O confuso CASHBACK previsto na EC nº 132/2023

A reforma tributária aprovada pela EC nº 132/2023, que contém 491 normas difusas, desarmônicas e desconexas entre si, dentre inúmeras outras confusões, instituiu o CASHBACK em relação ao Imposto Sobre Bens e Serviços – IBS – um imposto compartilhado entre estados, Distrito Federal e municípios, denominado IBS dual.

Mas, primeiramente, conceituemos o que se entende por CASHBACK. Esta denominação expressa um atrativo que os comerciantes usam para devolver ao cliente uma parcela do valor pago na aquisição ao produto. O percentual de devolução, muitas vezes, depende do valor da compra e da habitualidade do cliente.

Logo, o CASHBACK previsto na EC nº 132/2023, significa devolução parcial do total do imposto pago pelo consumidor final.

Sabe-se que nos chamados tributos indiretos (ICMS, ISS, IPI, Contribuições Sociais do PIS/COFINS) o valor dos tributos são embutidos nos preços, fazendo com que os consumidores arquem com os encargos financeiros dos tributos, por via de repercussão econômica. A doutrina apelidou esse fenômeno de contribuinte de fato. O contribuinte de direito limita-se a repassar o valor do tributo ao consumidor final.

Pois bem, a EC nº 132/2023 prevê o CASHBACK no inciso VIII, do §5º, do art. 156-A da CF que prevê a instituição do IBS por lei complementar:

“§5º Lei Complementar disporá sobre: o

[…]

VIII- As hipóteses de devolução do imposto a pessoas físicas, inclusive os limites e os benefícios, com o objetivo de reduzir as desigualdades de renda”.

Forçoso é concluir que o CASHBACK é relativo ao IBS previsto no art. 156-A da CF, pois na forma do art. 10 da Lei Complementar nº 95/1998, que dispõe sobre a elaboração das leis:

  1. O artigo é a unidade básica de articulação .
  2. Os artigos desdobrar-se-ão em parágrafos ou em incisos; os parágrafos em incisos, os incisos em alíneas e as alíneas em intens.
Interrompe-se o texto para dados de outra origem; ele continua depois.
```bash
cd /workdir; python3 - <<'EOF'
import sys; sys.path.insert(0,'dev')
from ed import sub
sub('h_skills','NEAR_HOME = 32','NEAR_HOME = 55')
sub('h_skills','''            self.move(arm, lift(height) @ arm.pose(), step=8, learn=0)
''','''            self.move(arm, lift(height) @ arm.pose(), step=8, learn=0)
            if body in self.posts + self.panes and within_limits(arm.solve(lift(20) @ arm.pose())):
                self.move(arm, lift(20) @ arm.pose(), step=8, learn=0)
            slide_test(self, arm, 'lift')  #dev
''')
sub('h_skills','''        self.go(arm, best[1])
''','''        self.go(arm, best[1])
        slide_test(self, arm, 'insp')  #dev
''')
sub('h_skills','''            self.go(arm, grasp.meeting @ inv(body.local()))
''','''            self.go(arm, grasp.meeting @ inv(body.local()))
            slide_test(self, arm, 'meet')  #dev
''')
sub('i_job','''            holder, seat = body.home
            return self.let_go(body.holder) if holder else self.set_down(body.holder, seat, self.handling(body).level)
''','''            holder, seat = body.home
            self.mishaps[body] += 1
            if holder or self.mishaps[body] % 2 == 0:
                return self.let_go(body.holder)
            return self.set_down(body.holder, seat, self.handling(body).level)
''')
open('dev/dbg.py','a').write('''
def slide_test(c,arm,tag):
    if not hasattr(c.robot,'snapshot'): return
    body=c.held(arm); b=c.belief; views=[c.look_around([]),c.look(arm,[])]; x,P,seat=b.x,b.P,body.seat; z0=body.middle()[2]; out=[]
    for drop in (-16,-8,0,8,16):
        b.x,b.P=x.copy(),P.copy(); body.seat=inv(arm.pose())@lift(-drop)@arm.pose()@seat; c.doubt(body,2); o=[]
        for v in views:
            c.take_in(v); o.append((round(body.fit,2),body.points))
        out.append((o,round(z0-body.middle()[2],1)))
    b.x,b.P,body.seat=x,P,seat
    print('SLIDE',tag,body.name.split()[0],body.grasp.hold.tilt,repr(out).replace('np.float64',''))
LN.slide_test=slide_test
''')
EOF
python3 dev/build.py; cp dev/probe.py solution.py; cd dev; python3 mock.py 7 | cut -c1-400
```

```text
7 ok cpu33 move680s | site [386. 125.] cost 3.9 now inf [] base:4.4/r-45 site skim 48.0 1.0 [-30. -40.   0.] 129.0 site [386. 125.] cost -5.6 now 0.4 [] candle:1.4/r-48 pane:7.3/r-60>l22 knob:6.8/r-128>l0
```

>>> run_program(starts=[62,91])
O inciso VIII, que cuida do CASHBACK, está corretamente inserido no §5º, do art.156-A, tudo de conformidade com as normas gerais de elaboração e redação das leis.

Não pode haver dúvida de que a devolução de que cuida o referido inciso legal é apenas do Imposto Sobre Bens e Serviços-IBS. Tanto é que o inciso I, do §4º, do art.156-A determina que o Comitê Gestor, no ato da distribuição do produto de arrecadação do IBS ao ente federado, promova a retenção dos valores a serem devolvidos.

Acontece que esse IBS é tributado por fora, isto é, não integra a sua própria base de cálculo, nem o valor do imposto seletivo (art.153, VIII), da contribuição sobre receita/faturamento (art.195,b), da contribuição sobre importação de bens e serviços (art.195, IV) e da contribuição sobre bens e serviços (art.195,V), tudo de conformidade com o que dispõe o inciso IX, do §5º, do art. 156-A da CF acrescido pela EC nº 132/2023.

Em outras palavras, o consumidor final paga apenas o preço da mercadoria, livre de tributos. Não há em relação ao IBS o chamado contribuinte de fato que arca com o ônus financeiro do tributo, por via de repercussão econômica.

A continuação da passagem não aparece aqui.